PHILADELPHIA (KYW Newsradio) — A mutant walrus, a blackberry plant, and talking bacteria walk into a room…for a community meeting.
This is the premise of “Other Orbits,” an installation play by Philadelphia queer theater collective, Applied Mechanics.
“The piece takes place on a distant planet, where a group of aliens and mutants, and talking plants and sentient technologies, that have descended from a long ago human colony, are having their, like, annual meeting,” says director Rebecca Wright. “Kind of like a student council meeting, but for a whole planet.”
The meeting is an attempt for a diverse group of beings to solve their society’s problems together, in a way that benefits everyone.
“The play is really asking, like, what can we do in a group?” Wright says. “How possible is it to operate in a collective? What are the limitations of that? … How can we transform together?
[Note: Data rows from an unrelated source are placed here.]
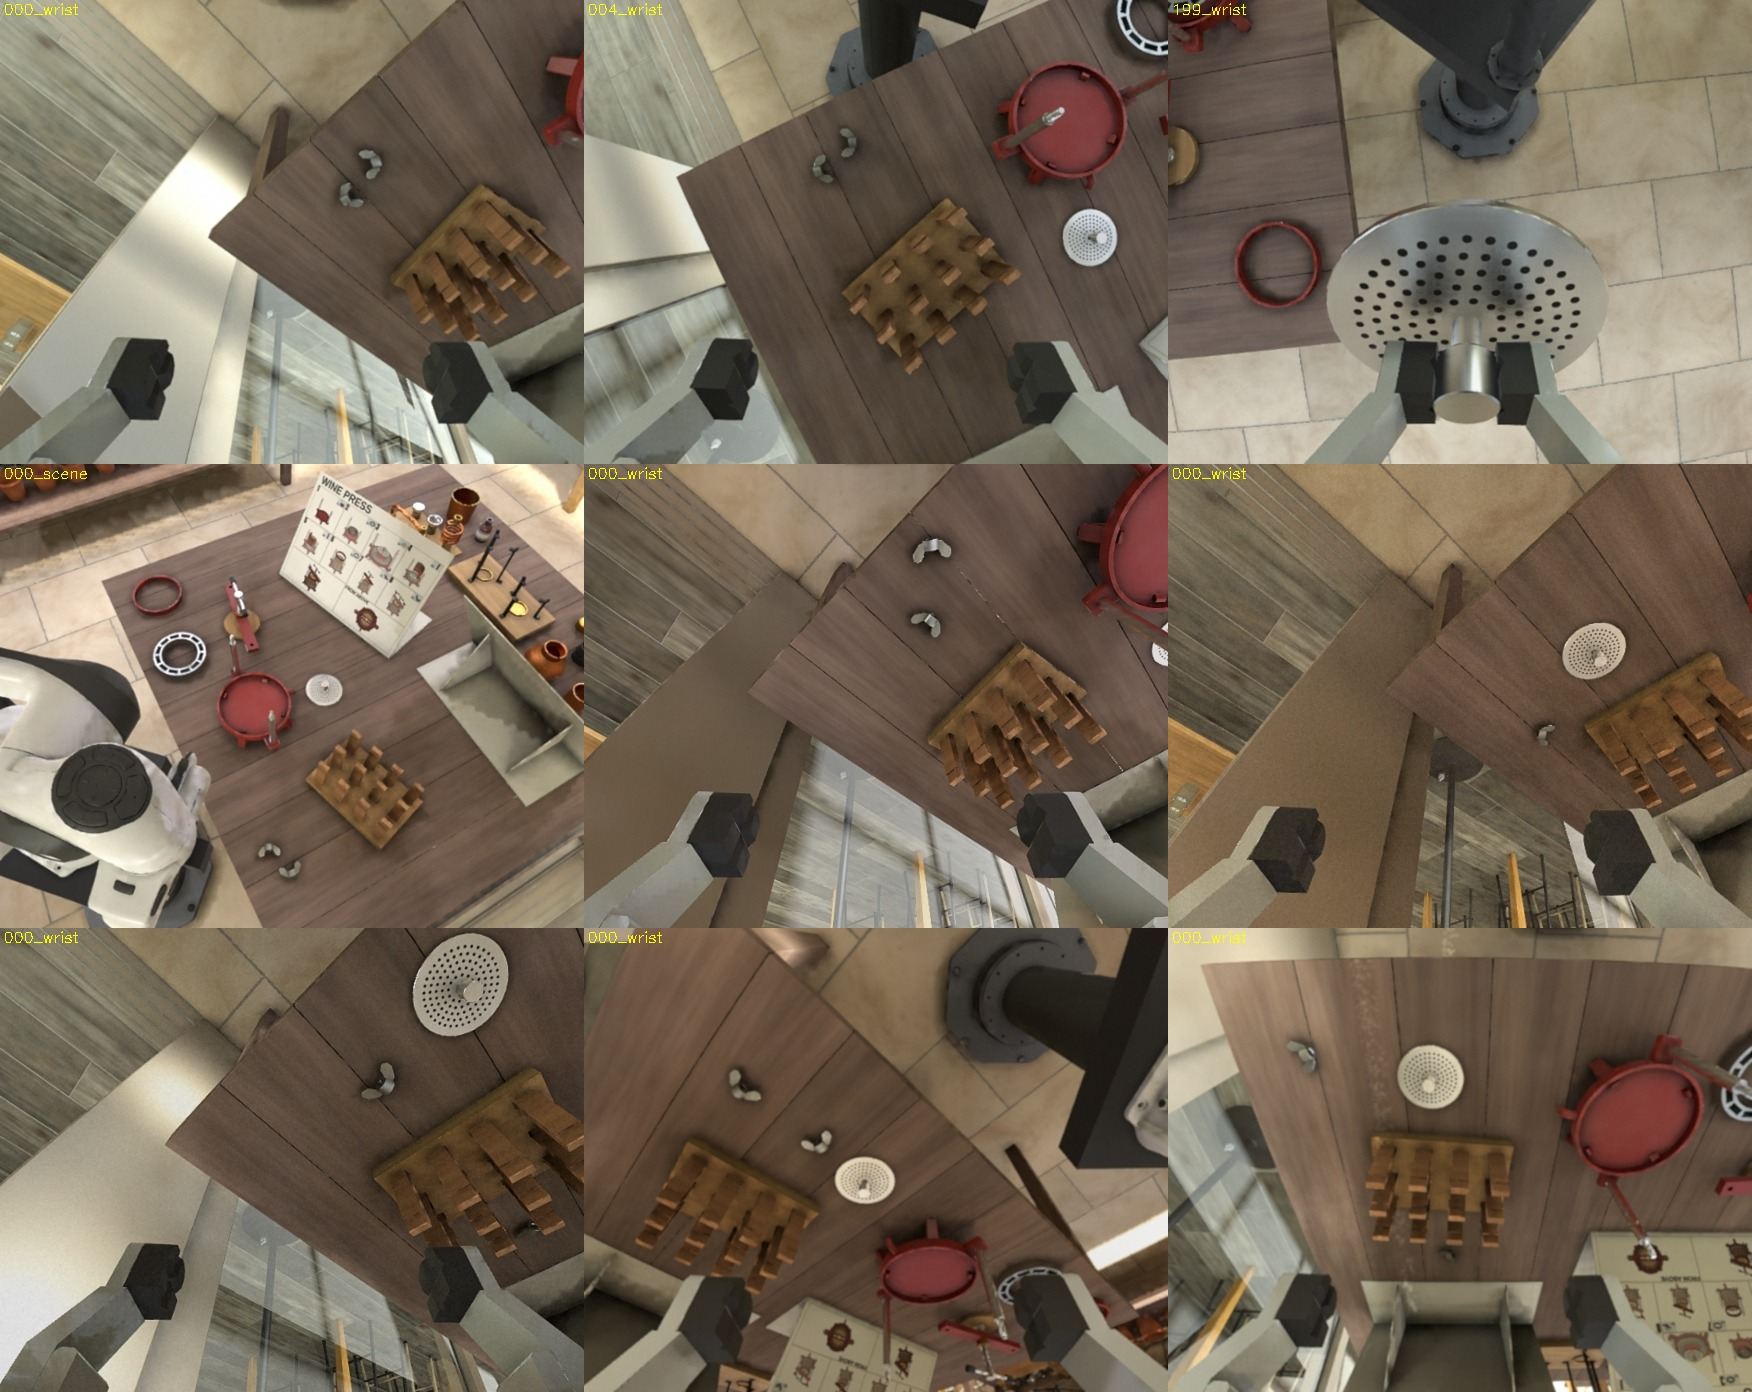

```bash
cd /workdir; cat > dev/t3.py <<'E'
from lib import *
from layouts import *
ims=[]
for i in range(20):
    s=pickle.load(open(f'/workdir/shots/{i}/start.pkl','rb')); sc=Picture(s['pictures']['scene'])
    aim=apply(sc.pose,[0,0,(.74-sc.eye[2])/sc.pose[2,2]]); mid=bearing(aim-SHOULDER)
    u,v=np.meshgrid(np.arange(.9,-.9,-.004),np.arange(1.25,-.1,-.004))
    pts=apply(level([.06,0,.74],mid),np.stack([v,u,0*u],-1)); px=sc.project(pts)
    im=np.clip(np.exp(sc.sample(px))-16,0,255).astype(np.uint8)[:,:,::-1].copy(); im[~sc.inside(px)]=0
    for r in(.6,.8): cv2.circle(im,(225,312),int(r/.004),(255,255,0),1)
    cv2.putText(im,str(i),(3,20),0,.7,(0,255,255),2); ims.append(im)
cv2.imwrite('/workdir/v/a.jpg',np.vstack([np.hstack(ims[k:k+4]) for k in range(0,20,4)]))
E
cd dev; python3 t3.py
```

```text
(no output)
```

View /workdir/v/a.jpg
And how can we connect across our differences?”
The interactive performance allows audiences to consider how this group of aliens reflects our own society, while moving through different scenes happening at the same time.
“You're invited to inhabit this world,” says Wright. “The characters will sometimes talk to you as if you're a member of that world. But you also are a witness in that world.”
Some may choose to simply sit and watch the meeting, but you could also journey through what Wright calls a “hall of nations” to learn about different alien traditions, like a dance that you can learn from a mushroom-walrus-mutant.
This play is the final piece in a multimedia series that Applied Mechanics has released online and by mail. The characters of “Other Orbits” have made an album of music, radio broadcasts, an activity packet, a time capsule, and an episode of reality TV, among other things.
Wright says part of the goal is to make this story more accessible.
“If you're not able to…listen to a play in a room where there are lots of things going on, maybe you can listen to the album on your headphones,” she says. “Maybe you can have the time capsule, which is kind of a piece of mail art, delivered to your home, and you can have a tabletop play of your own.”
The venue for the live show, Standby Stages in Kensington, has wheelchair access and parking on site, and a recording of the performance will also be released in the fall for those who are unable to participate in person.
The play runs from July 9-22. More information, tickets, and all of the previous episodes are available on Applied Mechanics’ website.